Qual é o histórico dos ministros que ainda não votaram?

Não é possível saber o entendimento de cada um dos ministros que ainda não votaram de antemão, mas o histórico de votações de cada um deles indica qual pode ser a sua posição.

Alexandre de Moraes, Luís Roberto Barroso e o relator da Lava Jato no STF, Edson Fachin, sempre se manifestaram a favor da prisão já após a segunda instância - e já votaram desta forma no julgamento atual.
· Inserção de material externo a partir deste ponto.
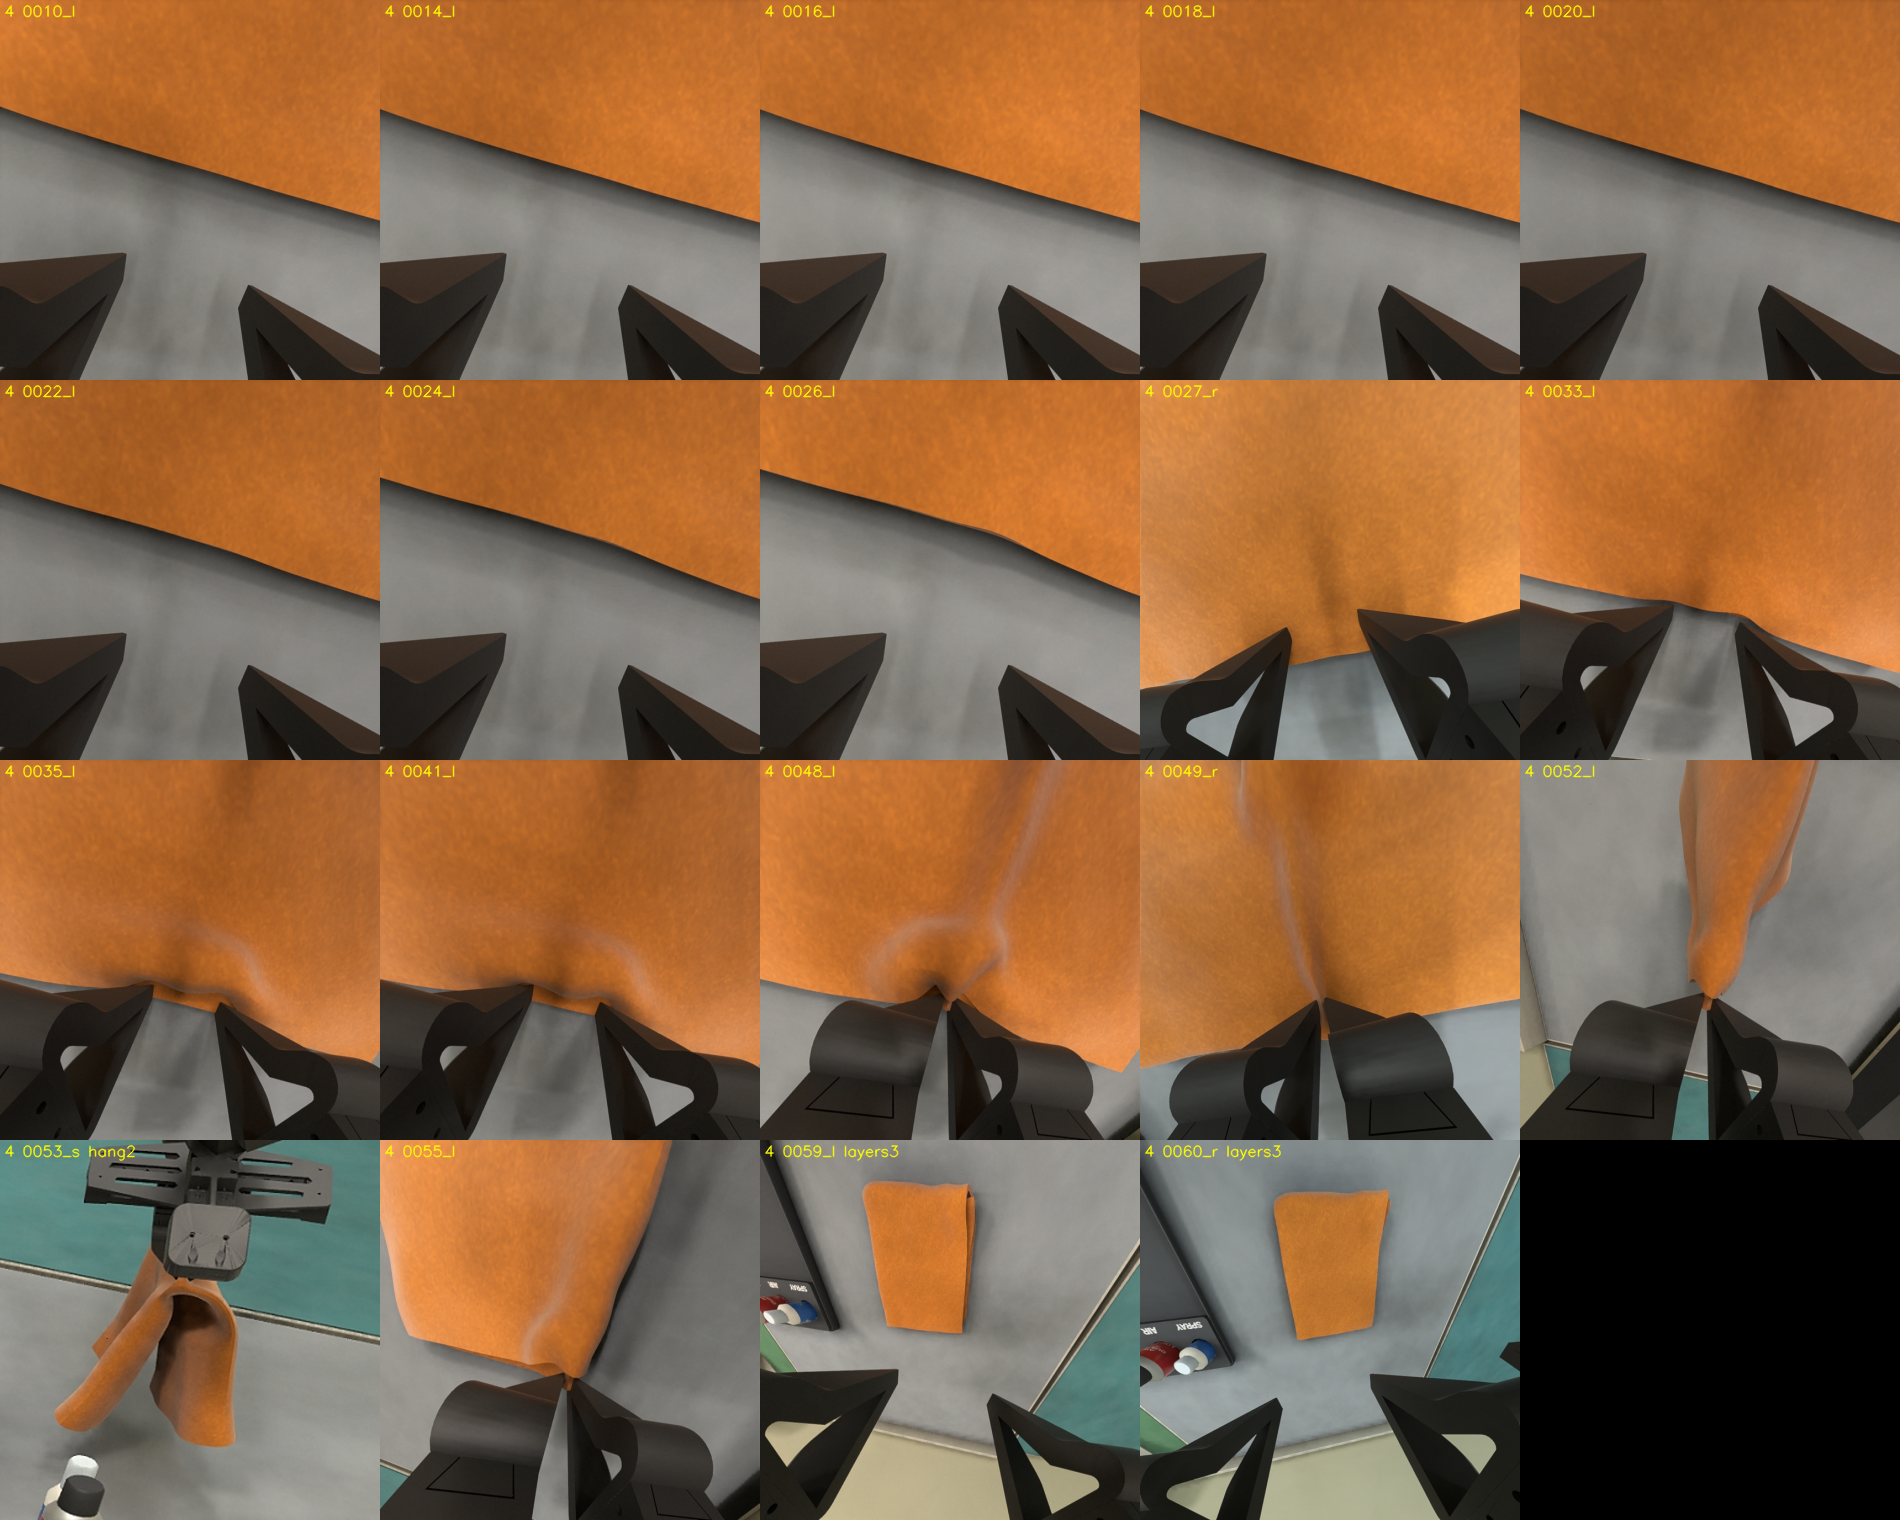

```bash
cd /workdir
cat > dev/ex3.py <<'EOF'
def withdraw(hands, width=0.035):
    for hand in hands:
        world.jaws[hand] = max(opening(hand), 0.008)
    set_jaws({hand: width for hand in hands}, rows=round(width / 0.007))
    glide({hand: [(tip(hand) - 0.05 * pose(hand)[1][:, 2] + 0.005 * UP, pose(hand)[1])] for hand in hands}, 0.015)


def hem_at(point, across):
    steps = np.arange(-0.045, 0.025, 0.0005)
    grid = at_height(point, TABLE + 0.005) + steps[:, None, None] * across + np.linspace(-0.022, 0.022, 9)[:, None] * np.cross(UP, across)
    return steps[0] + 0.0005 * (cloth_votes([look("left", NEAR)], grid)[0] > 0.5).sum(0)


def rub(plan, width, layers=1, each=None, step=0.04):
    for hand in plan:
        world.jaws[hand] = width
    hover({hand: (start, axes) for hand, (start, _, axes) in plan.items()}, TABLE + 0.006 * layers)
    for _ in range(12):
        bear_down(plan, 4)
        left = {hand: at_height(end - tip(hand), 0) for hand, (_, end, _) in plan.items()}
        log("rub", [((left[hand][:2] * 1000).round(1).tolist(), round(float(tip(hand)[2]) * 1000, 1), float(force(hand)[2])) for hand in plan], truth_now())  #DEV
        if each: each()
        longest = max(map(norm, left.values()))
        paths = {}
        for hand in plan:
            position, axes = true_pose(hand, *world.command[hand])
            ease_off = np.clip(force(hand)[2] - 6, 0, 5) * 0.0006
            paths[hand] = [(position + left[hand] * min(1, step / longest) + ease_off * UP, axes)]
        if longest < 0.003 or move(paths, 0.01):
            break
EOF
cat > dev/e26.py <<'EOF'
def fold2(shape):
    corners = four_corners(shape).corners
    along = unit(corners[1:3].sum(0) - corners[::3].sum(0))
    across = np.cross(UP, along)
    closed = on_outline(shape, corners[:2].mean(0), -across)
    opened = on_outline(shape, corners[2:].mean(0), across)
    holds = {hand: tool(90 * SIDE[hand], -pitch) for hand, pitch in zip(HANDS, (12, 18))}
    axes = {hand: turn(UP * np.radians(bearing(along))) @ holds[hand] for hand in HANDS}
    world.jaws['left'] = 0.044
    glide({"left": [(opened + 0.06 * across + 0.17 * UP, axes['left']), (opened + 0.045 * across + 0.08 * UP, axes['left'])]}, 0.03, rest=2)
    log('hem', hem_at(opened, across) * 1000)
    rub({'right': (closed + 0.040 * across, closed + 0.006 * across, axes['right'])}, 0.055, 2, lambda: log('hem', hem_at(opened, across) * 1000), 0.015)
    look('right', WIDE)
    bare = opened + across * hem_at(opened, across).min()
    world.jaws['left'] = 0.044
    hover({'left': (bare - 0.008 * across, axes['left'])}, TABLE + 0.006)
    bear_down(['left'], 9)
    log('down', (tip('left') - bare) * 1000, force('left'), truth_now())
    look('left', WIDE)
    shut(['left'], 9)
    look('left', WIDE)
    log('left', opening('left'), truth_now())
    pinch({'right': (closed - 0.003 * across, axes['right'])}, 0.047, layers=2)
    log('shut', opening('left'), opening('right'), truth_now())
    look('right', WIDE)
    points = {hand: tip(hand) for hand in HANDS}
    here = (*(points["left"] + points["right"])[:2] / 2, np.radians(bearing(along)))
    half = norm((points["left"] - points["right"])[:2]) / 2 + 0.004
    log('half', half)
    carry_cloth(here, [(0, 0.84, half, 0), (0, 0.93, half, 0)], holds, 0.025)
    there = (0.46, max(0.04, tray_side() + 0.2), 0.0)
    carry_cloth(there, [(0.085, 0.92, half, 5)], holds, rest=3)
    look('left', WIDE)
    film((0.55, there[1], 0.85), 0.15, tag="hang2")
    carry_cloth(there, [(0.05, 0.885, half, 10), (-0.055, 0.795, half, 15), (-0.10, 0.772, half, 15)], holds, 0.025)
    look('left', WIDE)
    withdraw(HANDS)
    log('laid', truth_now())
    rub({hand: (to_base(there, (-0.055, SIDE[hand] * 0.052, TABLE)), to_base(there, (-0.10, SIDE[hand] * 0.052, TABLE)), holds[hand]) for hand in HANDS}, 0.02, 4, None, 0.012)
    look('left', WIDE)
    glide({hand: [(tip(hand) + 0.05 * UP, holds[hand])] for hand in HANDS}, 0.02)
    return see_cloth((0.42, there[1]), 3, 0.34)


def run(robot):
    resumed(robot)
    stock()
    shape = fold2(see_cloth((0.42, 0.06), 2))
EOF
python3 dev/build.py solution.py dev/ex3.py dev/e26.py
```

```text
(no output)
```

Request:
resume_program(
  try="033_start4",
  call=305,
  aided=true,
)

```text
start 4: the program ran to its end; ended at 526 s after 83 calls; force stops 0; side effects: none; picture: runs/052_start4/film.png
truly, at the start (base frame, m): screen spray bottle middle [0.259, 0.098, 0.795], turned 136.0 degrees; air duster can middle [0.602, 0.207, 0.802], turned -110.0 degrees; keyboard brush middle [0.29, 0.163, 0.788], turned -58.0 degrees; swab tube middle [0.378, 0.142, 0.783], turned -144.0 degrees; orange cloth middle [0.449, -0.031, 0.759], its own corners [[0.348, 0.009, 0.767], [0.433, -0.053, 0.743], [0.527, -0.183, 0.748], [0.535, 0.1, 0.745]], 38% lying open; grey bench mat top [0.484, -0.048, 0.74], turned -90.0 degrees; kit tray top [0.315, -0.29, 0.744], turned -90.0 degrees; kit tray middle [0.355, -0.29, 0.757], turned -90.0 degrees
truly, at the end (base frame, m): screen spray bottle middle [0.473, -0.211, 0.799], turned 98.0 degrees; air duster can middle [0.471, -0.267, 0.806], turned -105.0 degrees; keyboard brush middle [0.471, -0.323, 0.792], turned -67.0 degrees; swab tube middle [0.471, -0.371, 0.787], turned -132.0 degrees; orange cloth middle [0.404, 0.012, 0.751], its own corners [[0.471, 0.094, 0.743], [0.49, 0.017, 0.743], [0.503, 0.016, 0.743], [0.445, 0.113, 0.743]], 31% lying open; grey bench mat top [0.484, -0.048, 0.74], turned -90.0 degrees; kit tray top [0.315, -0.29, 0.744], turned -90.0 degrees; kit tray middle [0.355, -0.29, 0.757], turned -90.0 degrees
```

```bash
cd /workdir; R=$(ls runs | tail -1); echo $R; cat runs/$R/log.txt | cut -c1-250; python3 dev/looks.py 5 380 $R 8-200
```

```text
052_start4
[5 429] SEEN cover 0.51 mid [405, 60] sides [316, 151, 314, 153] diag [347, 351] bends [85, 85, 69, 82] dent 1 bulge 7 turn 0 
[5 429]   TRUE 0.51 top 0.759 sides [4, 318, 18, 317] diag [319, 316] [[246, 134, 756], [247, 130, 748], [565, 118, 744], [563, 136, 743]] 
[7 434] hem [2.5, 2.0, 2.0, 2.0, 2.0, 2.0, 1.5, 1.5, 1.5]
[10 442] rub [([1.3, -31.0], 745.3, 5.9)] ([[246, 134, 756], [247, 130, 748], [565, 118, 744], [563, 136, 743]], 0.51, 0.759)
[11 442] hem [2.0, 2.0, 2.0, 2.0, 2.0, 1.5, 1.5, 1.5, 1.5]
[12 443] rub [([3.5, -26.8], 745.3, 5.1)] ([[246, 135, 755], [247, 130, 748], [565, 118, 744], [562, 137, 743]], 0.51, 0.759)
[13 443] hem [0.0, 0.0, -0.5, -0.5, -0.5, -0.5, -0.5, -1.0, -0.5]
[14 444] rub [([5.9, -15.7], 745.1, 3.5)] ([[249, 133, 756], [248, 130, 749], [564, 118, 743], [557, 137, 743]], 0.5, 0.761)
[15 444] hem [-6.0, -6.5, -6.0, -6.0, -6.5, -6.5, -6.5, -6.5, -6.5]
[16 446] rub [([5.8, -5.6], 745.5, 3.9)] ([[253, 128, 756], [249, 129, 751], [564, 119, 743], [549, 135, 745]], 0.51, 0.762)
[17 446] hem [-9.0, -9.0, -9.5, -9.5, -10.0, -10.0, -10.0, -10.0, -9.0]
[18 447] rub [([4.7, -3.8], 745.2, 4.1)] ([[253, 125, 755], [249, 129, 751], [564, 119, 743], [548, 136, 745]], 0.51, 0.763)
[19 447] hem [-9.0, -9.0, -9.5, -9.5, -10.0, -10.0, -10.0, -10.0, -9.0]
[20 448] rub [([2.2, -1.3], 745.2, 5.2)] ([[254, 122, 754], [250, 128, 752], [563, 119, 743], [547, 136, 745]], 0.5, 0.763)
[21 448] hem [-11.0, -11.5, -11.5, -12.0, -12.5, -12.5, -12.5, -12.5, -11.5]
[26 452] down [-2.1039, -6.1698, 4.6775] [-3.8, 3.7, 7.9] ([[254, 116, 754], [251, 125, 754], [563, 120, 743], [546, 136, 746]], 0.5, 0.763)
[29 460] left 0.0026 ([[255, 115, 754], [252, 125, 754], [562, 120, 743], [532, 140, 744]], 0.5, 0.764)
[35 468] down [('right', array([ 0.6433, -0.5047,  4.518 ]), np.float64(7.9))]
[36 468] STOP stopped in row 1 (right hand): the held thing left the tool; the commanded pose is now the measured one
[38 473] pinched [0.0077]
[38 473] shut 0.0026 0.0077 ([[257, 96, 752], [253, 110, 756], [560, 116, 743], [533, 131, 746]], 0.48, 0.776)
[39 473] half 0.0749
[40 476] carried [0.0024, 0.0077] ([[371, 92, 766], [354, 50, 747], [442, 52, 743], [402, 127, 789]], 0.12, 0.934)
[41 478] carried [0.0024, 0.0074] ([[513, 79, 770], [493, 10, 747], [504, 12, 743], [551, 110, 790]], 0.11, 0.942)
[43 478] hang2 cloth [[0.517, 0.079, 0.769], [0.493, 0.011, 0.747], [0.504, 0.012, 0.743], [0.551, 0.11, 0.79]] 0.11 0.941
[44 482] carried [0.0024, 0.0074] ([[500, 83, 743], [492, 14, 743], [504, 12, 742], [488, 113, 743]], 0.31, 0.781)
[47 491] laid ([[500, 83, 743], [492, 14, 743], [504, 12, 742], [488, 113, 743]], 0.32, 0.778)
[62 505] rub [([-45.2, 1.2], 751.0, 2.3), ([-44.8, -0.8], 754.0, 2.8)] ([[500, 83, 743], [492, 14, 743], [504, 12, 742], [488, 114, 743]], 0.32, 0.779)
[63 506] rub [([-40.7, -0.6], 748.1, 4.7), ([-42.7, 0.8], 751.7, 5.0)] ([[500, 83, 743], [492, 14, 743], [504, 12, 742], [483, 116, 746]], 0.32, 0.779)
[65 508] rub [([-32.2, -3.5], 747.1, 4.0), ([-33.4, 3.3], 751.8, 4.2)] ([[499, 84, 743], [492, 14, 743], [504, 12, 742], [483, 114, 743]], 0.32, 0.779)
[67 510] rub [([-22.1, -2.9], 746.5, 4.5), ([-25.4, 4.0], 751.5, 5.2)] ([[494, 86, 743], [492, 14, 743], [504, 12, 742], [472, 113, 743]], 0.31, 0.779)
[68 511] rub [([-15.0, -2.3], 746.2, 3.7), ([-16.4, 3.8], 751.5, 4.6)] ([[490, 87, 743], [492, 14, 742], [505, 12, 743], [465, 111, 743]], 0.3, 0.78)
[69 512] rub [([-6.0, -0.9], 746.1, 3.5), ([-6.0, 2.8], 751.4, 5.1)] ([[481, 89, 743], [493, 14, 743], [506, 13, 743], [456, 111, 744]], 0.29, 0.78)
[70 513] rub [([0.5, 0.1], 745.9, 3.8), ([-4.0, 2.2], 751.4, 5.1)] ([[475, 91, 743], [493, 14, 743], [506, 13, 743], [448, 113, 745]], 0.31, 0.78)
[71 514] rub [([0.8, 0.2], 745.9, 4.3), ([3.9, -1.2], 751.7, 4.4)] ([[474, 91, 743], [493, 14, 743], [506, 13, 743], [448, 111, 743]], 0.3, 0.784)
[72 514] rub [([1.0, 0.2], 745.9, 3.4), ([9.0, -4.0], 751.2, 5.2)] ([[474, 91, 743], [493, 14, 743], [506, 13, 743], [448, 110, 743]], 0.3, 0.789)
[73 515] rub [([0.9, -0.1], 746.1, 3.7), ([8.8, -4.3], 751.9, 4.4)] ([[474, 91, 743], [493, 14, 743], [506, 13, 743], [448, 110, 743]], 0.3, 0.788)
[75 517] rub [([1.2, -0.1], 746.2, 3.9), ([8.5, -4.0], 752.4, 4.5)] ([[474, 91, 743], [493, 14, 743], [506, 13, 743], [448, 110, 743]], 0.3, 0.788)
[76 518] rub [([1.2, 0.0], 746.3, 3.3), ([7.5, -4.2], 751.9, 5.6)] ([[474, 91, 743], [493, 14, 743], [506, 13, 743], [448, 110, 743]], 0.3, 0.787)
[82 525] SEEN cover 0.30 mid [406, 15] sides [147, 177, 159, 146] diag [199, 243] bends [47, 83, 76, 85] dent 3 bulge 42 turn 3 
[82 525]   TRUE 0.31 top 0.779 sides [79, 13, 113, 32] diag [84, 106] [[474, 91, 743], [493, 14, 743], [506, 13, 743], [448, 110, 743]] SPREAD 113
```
Também pertencem a esta corrente Luiz Fux e Cármen Lúcia.

Do outro lado, defendendo a prisão apenas depois do trânsito em julgado, estariam os ministros Ricardo Lewandowski, Celso de Mello e Marco Aurélio Mello - este último já votou conforme o esperado.

Rosa Weber se juntou na tarde desta quinta-feira (24) ao segundo grupo.

O ministro Gilmar Mendes já votou das duas formas ? mas recentemente tem feito críticas à prisão após segunda instância. Em entrevista à BBC News Brasil no último dia 11 de outubro, disse que pode adotar a posição de Marco Aurélio, Lewandowski e Celso de Mello. "Eu estou avaliando essa posição. Mas na verdade talvez reavalie de maneira plena para reconhecer (a possibilidade de prisão apenas depois de) o trânsito em julgado", disse.

Há menos indicações sobre o voto de Dias Toffoli. Ele estaria pendendo para uma solução de meio-termo, segundo a imprensa especializada na cobertura do STF: o presidente defenderia a prisão apenas após esgotados os recursos possíveis no STJ (apelidado de "terceira instância"). Como são necessários seis votos para formar maioria no Supremo, deve ser de Toffoli o voto decisivo.

De onde veio o pedido?

As três Ações Declaratórias de Constitucionalidade (ADCs) que estão sendo julgadas nesta quarta-feira têm uma argumentação bastante parecida. Pedem que o Supremo declare constitucional (isto é, de acordo com a Constituição) o artigo 283 do Código de Processo Penal, o CPP.

O artigo 283 diz que "ninguém poderá ser preso senão (...) em decorrência de sentença condenatória transitada em julgado". Para o PC do B, a OAB e o antigo PEN, o artigo está de acordo com o que diz a Constituição.

A argumentação se baseia no inciso 57 (LVII) do artigo 5º da Constituição, segundo o qual "ninguém será considerado culpado até o trânsito em julgado".

Desde 1988, quando a Constituição foi promulgada, até 2009, vinha prevalecendo o entendimento de que era possível cumprir a pena antecipadamente, mas não havia uma orientação clara do STF sobre o assunto.

Por causa disso, em 2009 o plenário do STF analisou a questão a partir de um habeas corpus (pedido de liberdade) de um réu condenado por homicídio - na ocasião, por 7 a 4, o Supremo decidiu contra a prisão antes do esgotamento dos recursos.

Em 2016, porém, o plenário voltou a analisar a questão, ao julgar outro habeas corpus, e decidiu por 7 a 4 autorizar o cumprimento antecipado da pena. O resultado foi modificado porque a composição da corte se alterou, devido à aposentadoria de alguns ministros, e também porque Gilmar Mendes mudou seu voto.